Tim Nation Cofounder and Executive Director |
| PROGRAM SPOTLIGHT
K-12 Programs
The Peace Learning Center Youth Services team will be busy this winter, working with students at every grade level in Indianapolis Public Schools. Through the Peace School program, elementary students at IPS Schools #105 and #302-Center for Inquiry will learn more about community, peace and problem solving this month. The Youth Services works with those students both at their schools and at the Peace Learning Center. Through our partnership with IPS's Alternative Education office, PLC facilitators will help students in 5th through 8th grade explore better emotional control and awareness at four IPS schools: Arlington, George Washington, John Marshall, and T.C. Howe. Most importantly, those middle-grade students will discover how to be better members of their classroom and local community. Our anti-gang programming with Arsenal Tech and Northwest continues this month, as students explore decision-making and values. Through our new work with middle-grade students, as well as our work with Northwest and Arsenal Tech high school, Peace Learning Center has new opportunities to provide long-term programs to students who have both a demonstrated need for conflict management skills and the potential to benefit deeply from our services. PLC's Youth Services team is able to establish stronger connections with and among these students, building community and students' interest in our core messages. Furthermore, the students served are able to build critical life skills that will support them as they work toward graduation and success in life. This work is made possible through several grants and contracts, as well as the support of individual donors to Peace Learning Center.

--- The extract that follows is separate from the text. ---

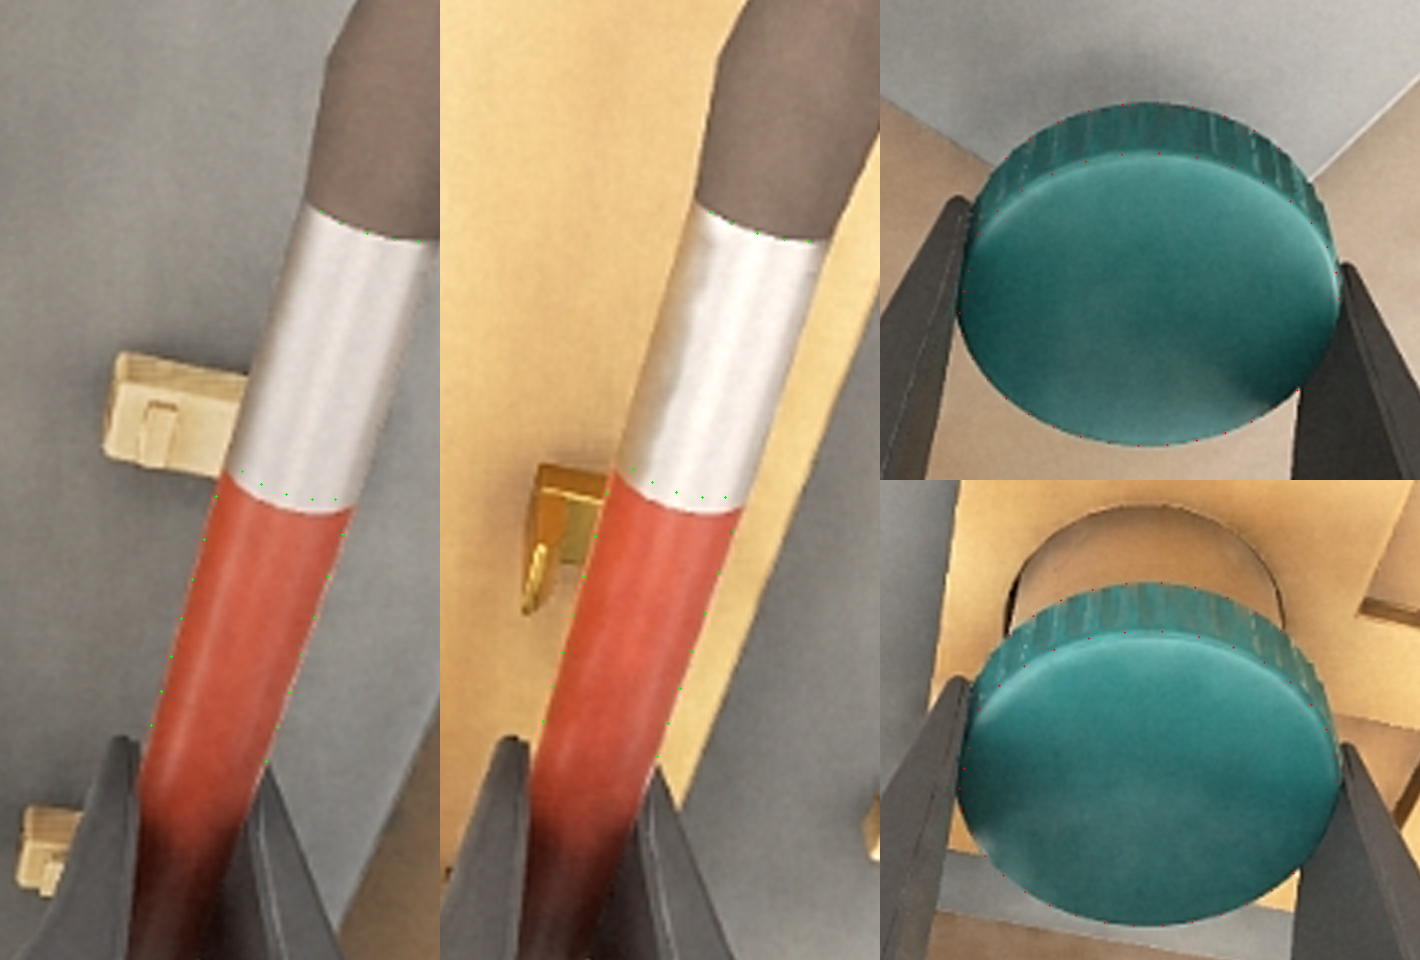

Corporate & Community Programs 
Corporate & Community Programs has a number of relevant offerings in January and February. On January 12, George Okantey with Purdue Extension, Marion County, will lead our Tuesdays at PLC session on Working through Difficult Conversations, where participants will gain skills that encourage spirited dialogue and reduce confrontation and resistance.This session has been so popular that we quickly filled to capacity and have closed registration. However, if you wish to be placed on a wait list, please contact Nancy Larner Ruschman at nruschman@peacelearningcenter.org.
On January 22nd, Peace Learning Center will partner with Leadership Ventures to bring the first-ever Central Indiana Board Chair Summit to Indianapolis. Although this session filled to capacity two months prior to the event, we have now secured a larger venue at the Madame Walker Theatre Center and have re-opened registration to expand this inaugural program to the many people on our wait list and beyond. The focus of the Summit is on bringing board leaders together to learn new practices and share ideas with each other. Our keynote speaker is Brian Payne, President of the Central Indiana Community Foundation; our panelists include current and past board chairs who will share their best advice for handling the role of board chair. Panelists will include Susan BrockWilliams, current president of Big Brothers, Big Sisters of Central Indiana, and former Board Chairperson of the Lacy Leadership Association (LLA); Dick Hester, past Board Chair for Leadership Ventures; Robert Kaspar, Chairman of the Indianapolis Symphony Orchestra and Joseph Simpson, past Board Chairman for the American Red Cross of Greater Indianapolis. In addition, Marnie Maxwell, of Maxwell Associates, will serve as our featured workshop presenter. Click Here to register for this event. More information on the Summit can be found at: http://www.boardchairs.blogspot.com/ . A big thank you to the staff and board of the Madame Walker Theatre for generously donating their space for us to expand this very popular session!
Add more tools to your professional development tool box while donating to a great cause!
We have added two new additions to our professional development offerings in February. All proceeds from the February 3 and February 19 half-day sessions will be donated to Peace Learning Center to invest in the youth of our community.
February 3: From Resistance to Buy In: Successfully Influencing People Who Resist Change, 8:30 a.m.-12:00, $49. Session description: Influencing people who resist change in the workplace requires leaders and co-workers who have the courage to make tough, often unpopular decisions, while creating an environment that facilitates buy-in and staff commitment to change. This session will assist participants with developing an understanding of the six sources of influence and how they can be used to influence others. Peace Learning Center will offer this special half-day program conducted by PLC Associate Consultant, Debra Jarvis. Debra has offered to donate her fees for this session to Peace Learning Center. For more information and to register, click here.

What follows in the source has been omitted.